Any roofers you think about hiring must be serious about safety, for their own sakes as well as their team-mates’. Safety helmets, harnesses and other equipment must be properly used and maintained. Be sure to ask about any past accidents or safety issues they may have experienced.
Comfort with technology Roofers looking for work must be willing to learn how to handle current technology and adapt quickly to emerging ones. More and more, the job relies on using devices for communicating with suppliers and homeowners, measuring, estimating, ordering materials and using various apps. If your employees can’t keep up with the requisite tech, you may soon find yourself at a competitive disadvantage.
Now That You’ve Hired Them, How Can You Keep Them?
The huge demand, short supply and competition for skilled workers is so great, it’s not uncommon for companies to poach roofing crews. Offers of higher pay or better benefits can be hard to counter but there are other ways to promote loyalty and reward performance.
Create a sense of family or team spirit Many roofing companies are family-owned and operated businesses but, even if yours isn’t, it’s still important to make all your employees feel like members of a team whose efforts and contribution are valued and appreciated.
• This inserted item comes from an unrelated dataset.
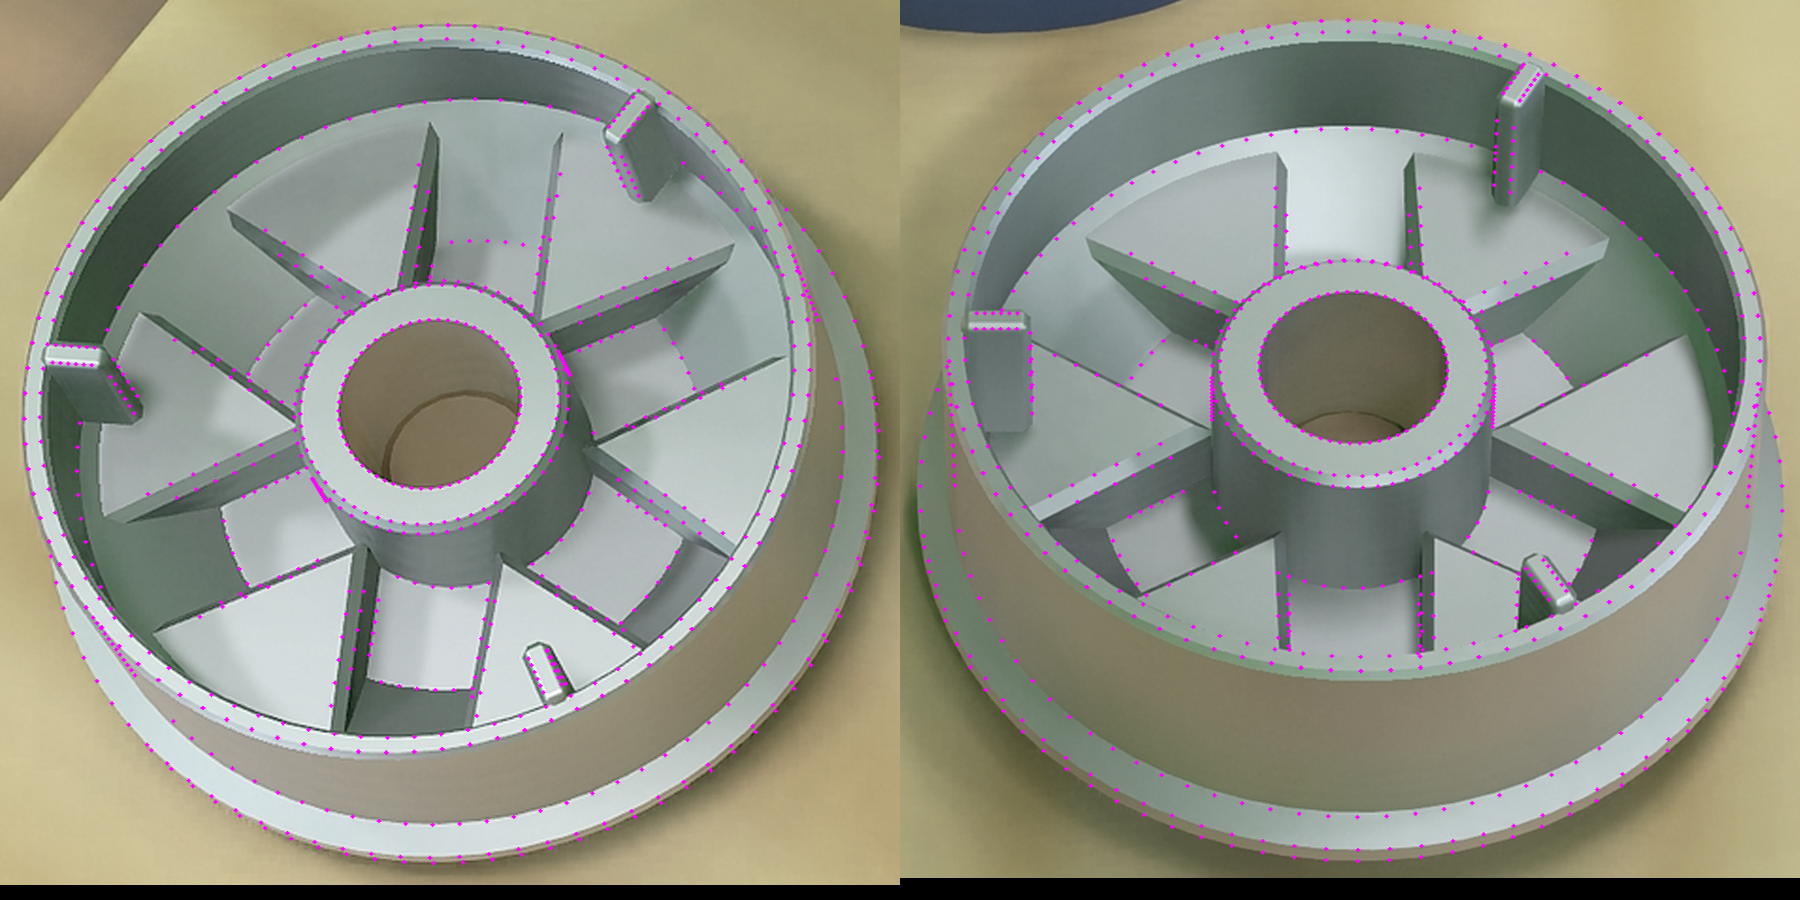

When people are allowed to make suggestions, offer constructive feedback and feel trusted and listened to, they develop a sense of belonging and company loyalty.
When your employees look out for each other and share responsibilities, you’ll see positive results in their performance, personal growth and potentially in your profitability.
Provide positive feedback and growth points regularly Annual reviews are essential but everyone needs praise and constructive criticism at the time when the actions deserving of either are actually happening. Share customer kudos and concerns with your staff members, so they know what you’re hearing and what people’s expectations are.
When you need to address a negative situation, focus your attention on the employee’s behavior or action, rather than his or her personality and try to find something positive to comment on as well. Watch your word choices, too. Rather than say, “You should have done such and such,” you could say, “Next time, I’d recommend that you handle it like this.”
Ask for input and ideas, suggestions and solutions Your roofing crew is on the front line of your business, often the ambassador for your company and the liaison between you and the homeowner. These employees will likely know before you do if something’s not working as it should or if some process could be improved.
Solicit, encourage and reward their feedback to keep it coming.
Provide training and opportunities for advancement The best employees are the ones who want to learn more, do more and make more of themselves. Give them all those chances. Perhaps you could offer an incentive for an experienced roofer to mentor a novice. Or send an employee to a personal development conference for his/her own interest and growth.
If you have an experienced roofer who’s thinking of quitting, maybe he’d be happy to stay on in a new capacity, such as in-house trainer or safety consultant.
Challenge your staff to think of new ways to improve your business. You might be very surprised at what they come up with.
Offer rewards other than money While money may motivate some people, there are intangible rewards that can be just as effective. Flex-time and recognition programs are particularly well received. A day off or a gift card for dinner can be a powerful incentive and fun reward for those who go above and beyond in some way, while inspiring others to raise the bar on their own performance.
Roofing contractors who have worked with IKO products, services and sales reps often comment on how they feel listened to and valued. We’re proud to have made them feel a part of our family business and we hope that these pointers we’ve just provided will help you attract and retain good people, too.